All of which is why it is important, as the clock ticks toward resolution of Shelby County, to contemplate what the world might look like after the demise of Section 5. It is not a pretty sight. State lawmakers, restrained for the past 48 years from implementing discriminatory voting practices, would be able to do so without first clearing their policies with federal officials. The burden of establishing voting discrimination would shift from state officials to individual voters, who would have to engage in lengthy litigation after discriminatory laws are implemented. There can be no doubt the end of Section 5 would result in the disenfranchisement of minority voters. The only open question is how many would effectively lose their ability to vote.
Those are all general observations. In a report out last week just in time for the Supreme Court’s final crush of decisions, the Brennan Center dutifully offered some specifics and a great many details about the disadvantages voters could experience if state officials were able to implement discriminatory practices in a world without Section 5:
- Jurisdictions could try to revise discriminatory changes blocked by Section 5. To give you a sense of the scope of this category, consider that 31 such proposed changes have been blocked by the Justice Department or the federal courts since the Voting Rights Act was last reauthorized just eight years ago. In just the past six months, after the 2012 election, many such challenges have been rejected.
- Jurisdictions could put in place broad discriminatory practices they were previously “chilled” from implementing by Section 5’s preclearance requirement. In South Carolina v. Holder, a Section 5 challenge that preceded the 2012 election, U.S. District Judge John D. Bates, an appointee of George W. Bush, highlighted the deterrent effect of the statute — how it prevented state lawmakers from moving forward with the most obviously discriminatory practices, and how these officials narrowed the scope of their proposed voting change to track the requirements of the Section. That deterrent effect will be gone.
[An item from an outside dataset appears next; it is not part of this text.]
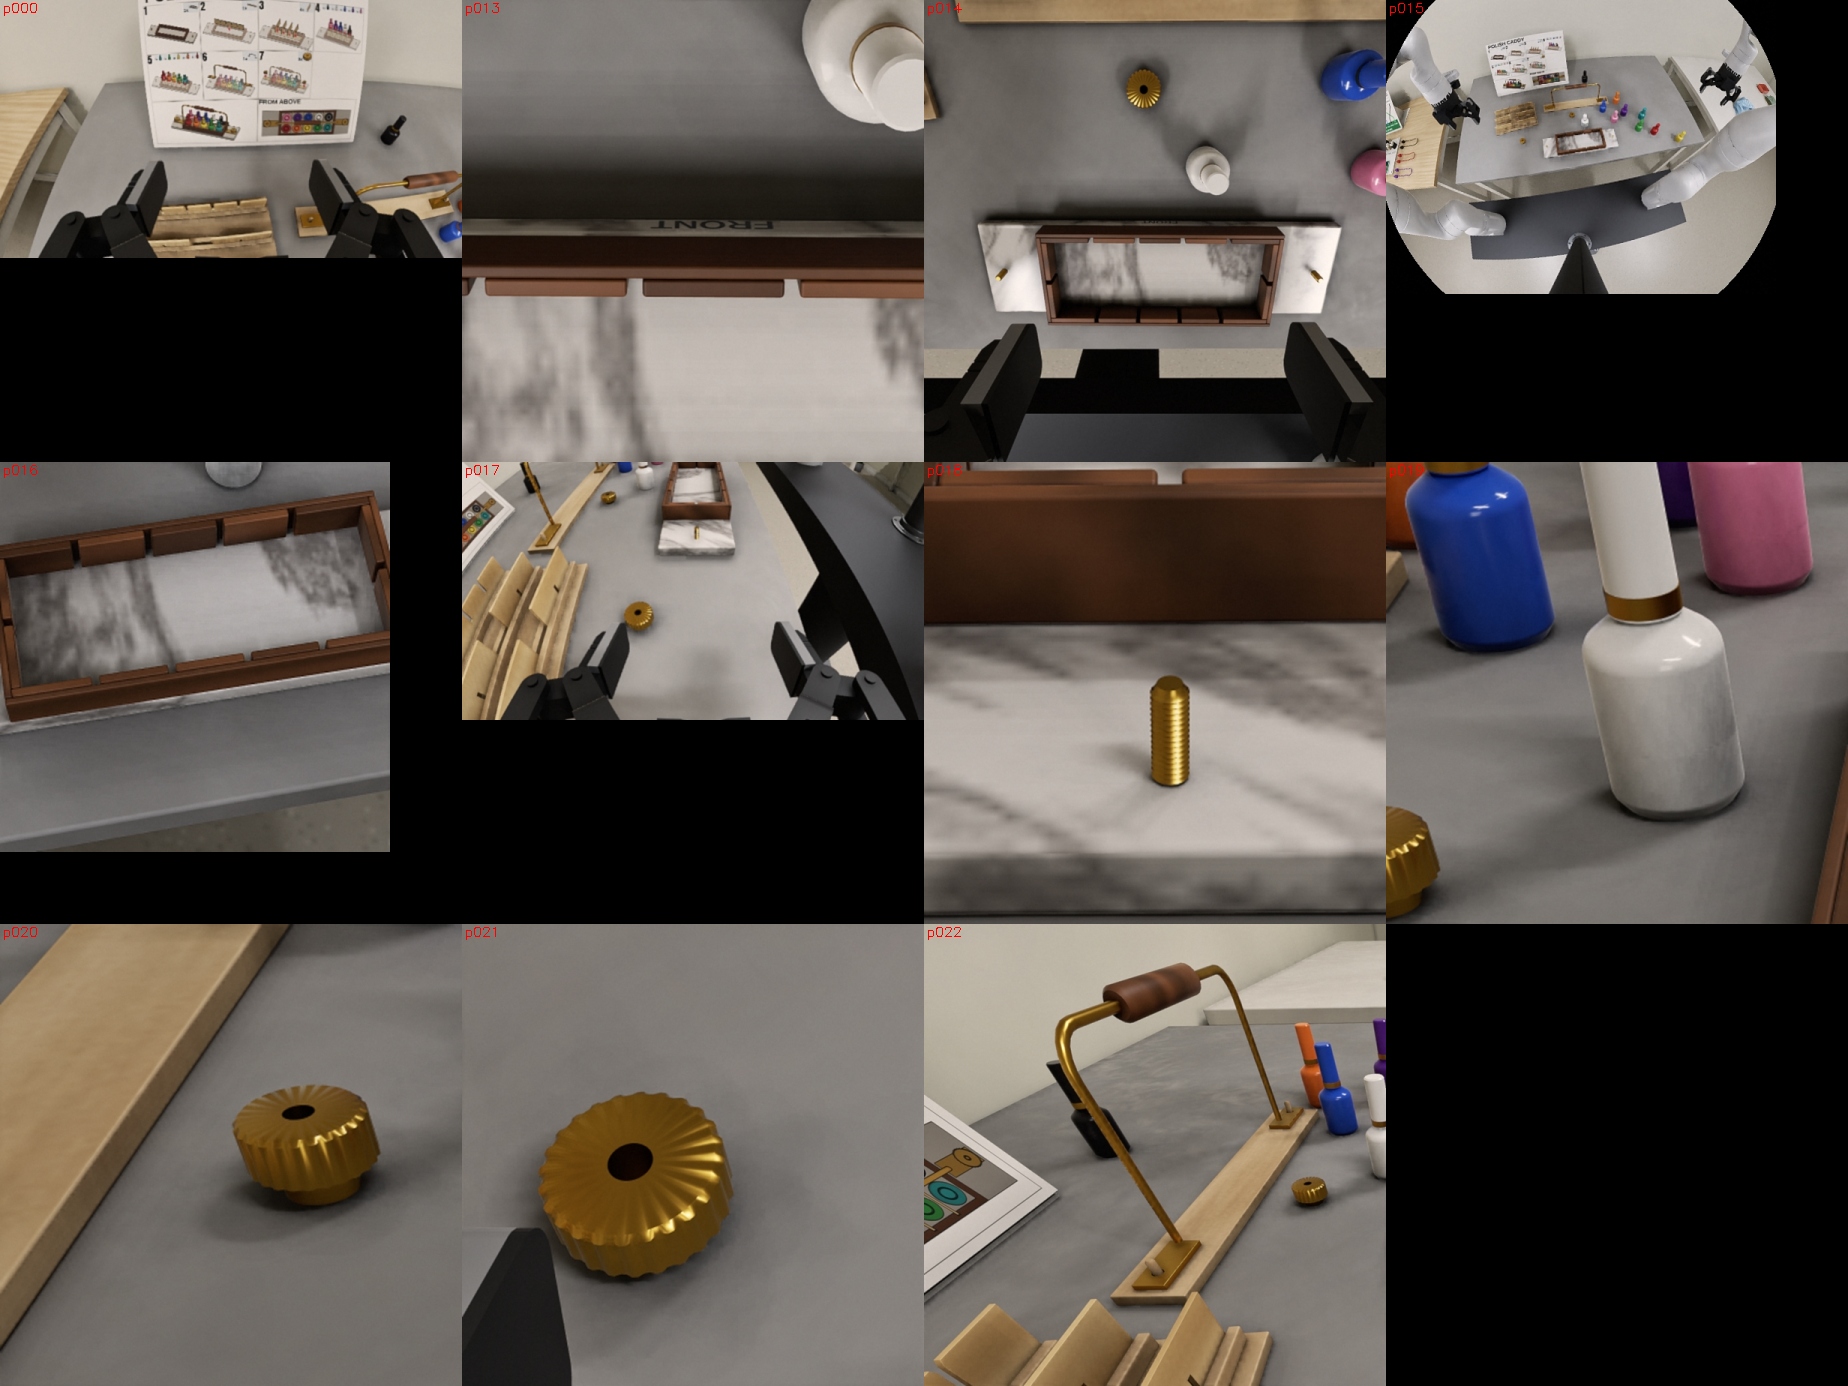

- Jurisdictions might implement those discriminatory practices they tried but failed to get past the Justice Department under Section 5. The Brennan Center reports that 153 such voting measures have been submitted and then withdrawn in recent years after federal officials questioned the discriminatory nature of these proposed laws. Even if just half of these policies were to be reconsidered and adopted in the absence of Section 5 they would significantly change the voting rights landscape in several Southern states.
- Finally, the most obvious impact — jurisdictions might try to adopt restrictive new voting measures they neither contemplated nor dared submit for preclearance under Section 5. For best effect, those lawmakers could do so on the eve of an election, forcing voting rights advocates to scramble and practically daring the federal judiciary to enjoin the measures. We wouldn’t likely go back to the age, as John Lewis recounted, where black voters would have to guess the number of bubbles in a bar of soap. But we wouldn’t be too far off, either. Just last election cycle, in Texas, lawmakers sought to impose what amounted to a poll tax on indigent — or carless — registered voters.
Rick Hasen, the notable voting rights specialist, predicted last week that the Court’s conservatives would neuter Section 5 without killing it outright and the justices would then seek to blunt the public reaction to their decision by inviting Congress to “fix” the Section. It’s hard to see this Congress rushing to the rescue of the Voting Rights Act. Then again, our federal lawmakers did ratify the law’s renewal in 2006 by overwhelming majorities in both houses and it’s hard to argue that Congress today is materially more conservative than it was seven years ago. Here again, I suppose, it’s probably a good idea to hope for the best and prepare for the worst.